If your organization is assessing its position in the manufacturing reset, we'd welcome the opportunity to discuss it.
What is reshoring?
Reshoring is bringing manufacturing operations back to your home country after years of offshoring. It's accelerating in 2025–2026, driven by tariffs, supply chain risk, and $1.5T+ in U.S. government manufacturing incentives.
What's the difference between reshoring and nearshoring?
Reshoring = manufacturing back home. Nearshoring = manufacturing in a closer country (e.g., Mexico instead of China). Both reduce risk, cut lead times, and respond to tariff pressure.
Why is industrial automation growing so fast?
Cobot costs have fallen 70% in a decade, making automation viable even for Tier-2 suppliers. Global robot installations hit 542,000 units in 2024 and are projected to surpass 700,000 by 2030.
What U.S. incentives are available for manufacturers?

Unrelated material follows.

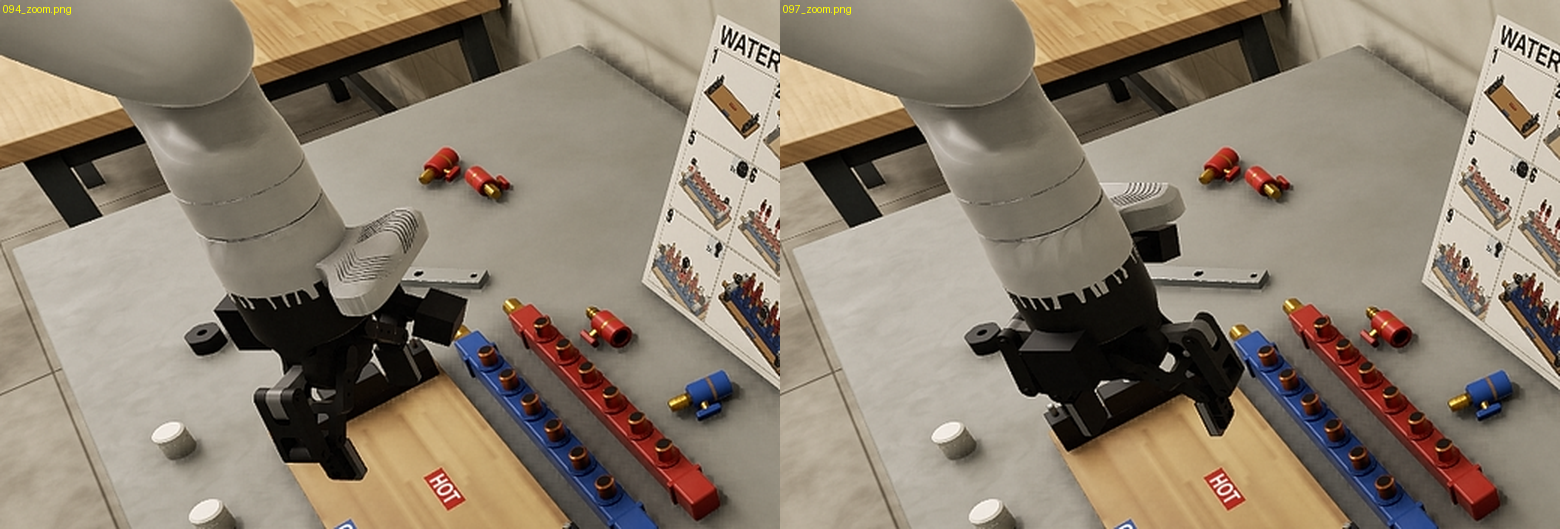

Key programs include the CHIPS Act ($52B), the Inflation Reduction Act ($369B in clean energy manufacturing), and the FABS tax credit. These are competitive and time-limited; early movers win more capital.
What is a 'just-in-case' supply chain strategy?
It's the shift away from lean, single-source "just-in-time" supply chains toward resilient, diversified ones with backup suppliers and safety stock, a direct response to COVID-era disruptions.
What's the risk of waiting to act?
Incentive pools are being claimed. Supplier capacity is being locked up. The U.S. faces a 1.9M manufacturing talent gap by the early 2030s. A 6-month delay often means years of competitive disadvantage.
Which industries need to move fastest?
Automotive, aerospace & defense, MedTech & pharma, clean energy, and semiconductors face the most immediate pressure from reshoring mandates, domestic content rules, and supply chain restructuring.
How can Tier-2 suppliers capitalize on the manufacturing reset?
By investing now in capacity, automation, and quality certifications. OEMs are actively seeking reliable domestic partners, Tier-2s that move first are landing long-term contracts and co-investment deals.